Wednesday, December 27, 2006

Snow Flower and the Secret Fan by Lisa See

I kept picking this book up but not buying it. I was definitely attracted to it but had heard little about it so kept putting it off.

Then, the other day, one co-worker was returning it to another co-worker and I mentioned my indecisiveness. The next thing I knew I was taking the book home.

After I read One Thousand White Women by Jim Fergus, my copy was handed around to at least five other people. It traveled down the Colorado River through the Grand Canyon, to California and to New York. I thought that spoke volumes about the story, the word of mouth that enticed my friends and acquaintances to experience it.

This copy of Snow Flower and the Secret Fan has a similar history which encouraged me to bump it up my reading list. I'm pleased that I did so. I started it on Christmas and finished it last night.

Snow Flower and the Secret Fan is a story of the lot of women in rural China in the late 19th century and the story of an unlikely lifelong friendship between Lily and Snow Flower. I have not done much reading about this era or culture so found the book edifying as well as entertaining. Women were valued only as mothers of sons but as often happens with oppressed populations, they found subtle ways to circumvent the various authorities in their lives. As Lily's mother-in-law taught, "Obey, obey, obey, then do what you want."

The focal point of the story is nu shu,
the secret-code writing used by women in a remote area of southern Hunan Province [which is believed to have] developed a thousand years ago. [Nu shu] appears to be the only written language in the world to have been created by women exclusively for their own use.

I like this hook. It speaks to our contemporary mores and allows our 21st century sensibilities to connect with these women's 19th century realities.

See does a good job of foreshadowing without hitting the reader over the head. The hints are woven into the story just as off the cuff observations might be. One reviewer describes the work as understated and absorbing which captures my reaction well. While avoiding being overwrought, See invokes various emotions, including anger, wonder, horror, sadness and, yes, tears.

Lisa See will be appearing here in Aspen on February 20 at Aspen Winter Words. I just might have to check it out.

Tuesday, December 26, 2006

Abraham's Well

I just finished my friend, Sharon Ewell Foster's Abraham's Well. Since I know Sharon and have enjoyed her books set in modern times, Ain't No River and Ain't No Valley this work of historical fiction was a departure. I can't pretend that my review is unbiased so don't say I didn't warn readers.

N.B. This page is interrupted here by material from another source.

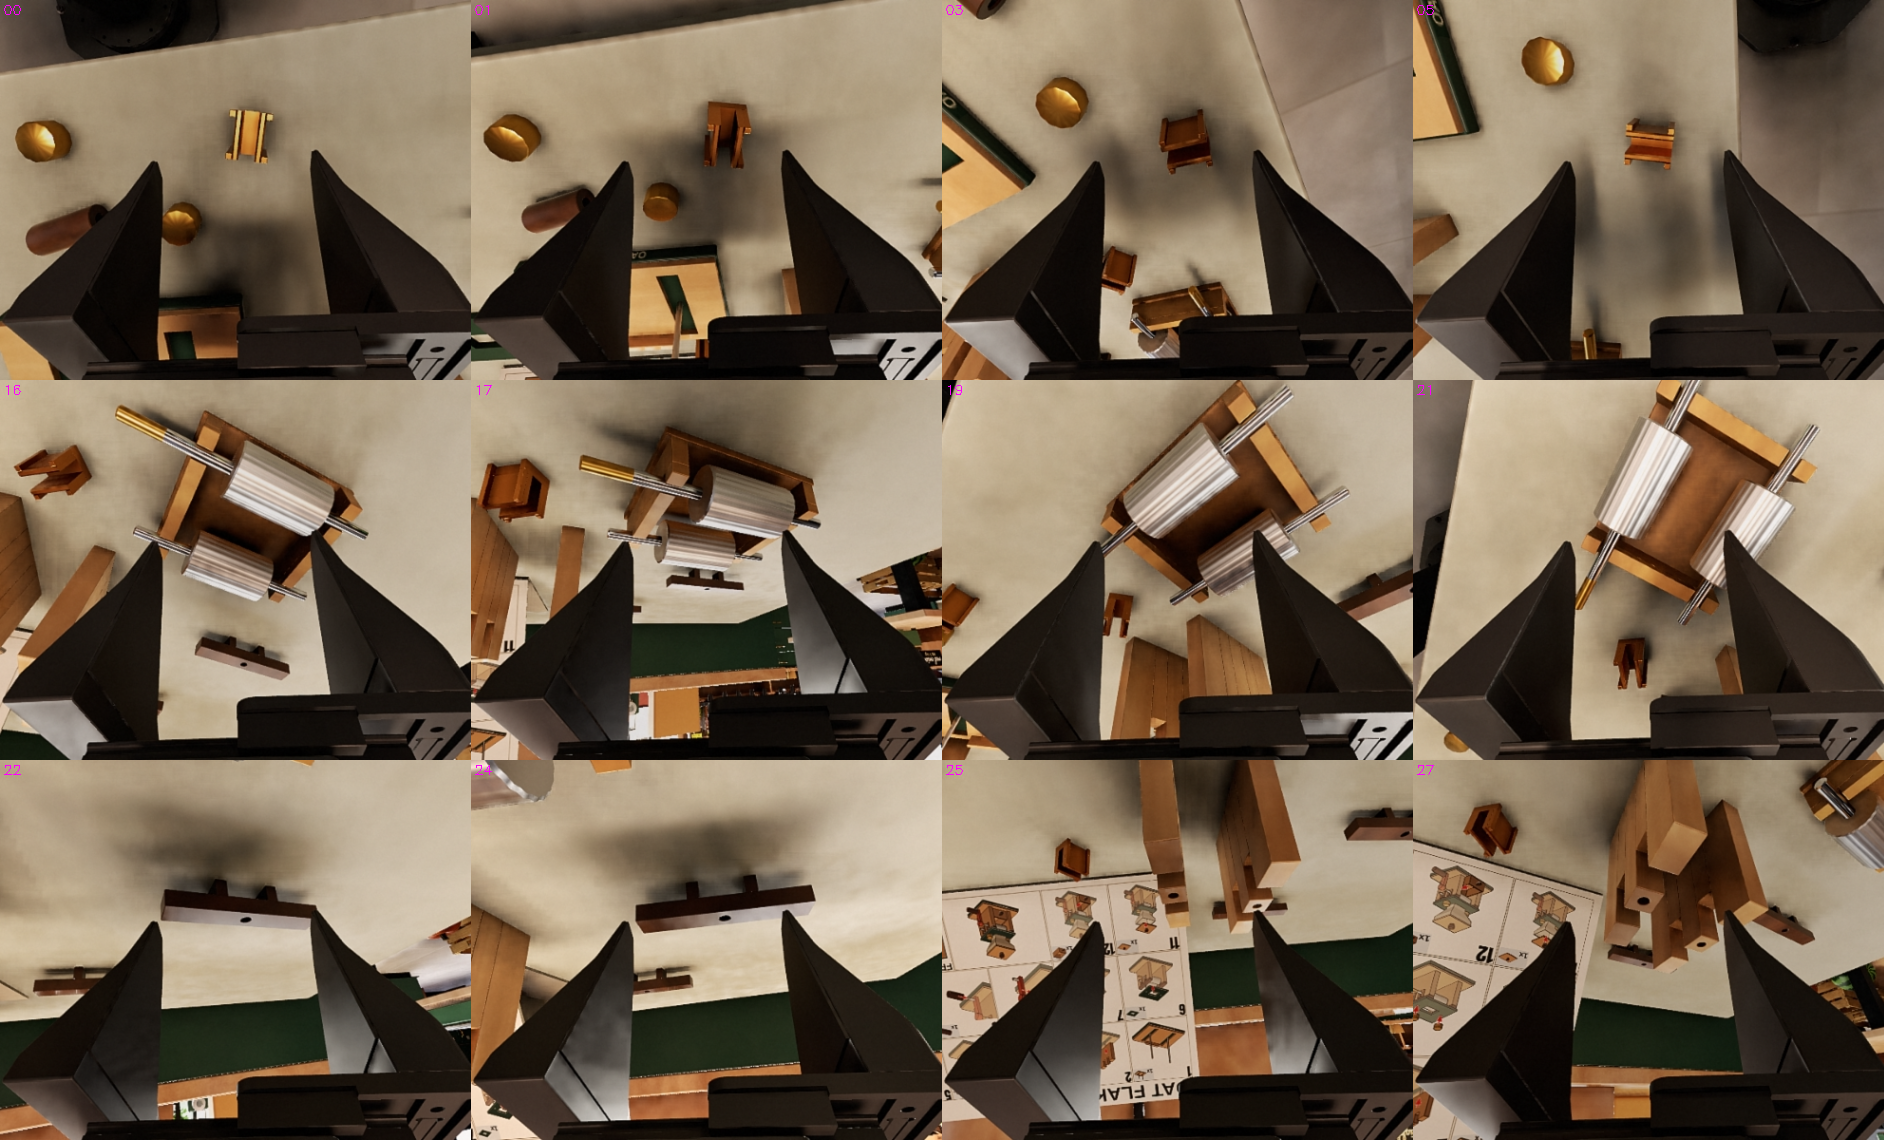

The story reminds me of The Autobiography of Miss Jane Pittman as it consists of an elderly woman looking back on her life during a significant historical period. Armentia, the main character, is African American and Cherokee. She lives in the 19th (and I suppose early 20th century) experiencing tribal life, slavery, the removal of Cherokee and other native Americans during the Trail of Tears and eventually freedom. It's the story of an imperfect character, rather than a superhero, finding strength and courage to surmount injustice and hardship. I'm a sucker for such stories.

For me historical fiction succeeds by teaching me and entertaining me and Abraham's Well does both. Although I've read a little about the Trail of Tears and knew that some African American's are part Native American, I had no knowledge of African American involvement in this chapter of American history. Sharon includes an explanation of why she decided to write about this topic and her family heritage as it relates to the themes of the novel. I found that quite interesting. I could see this making a good movie.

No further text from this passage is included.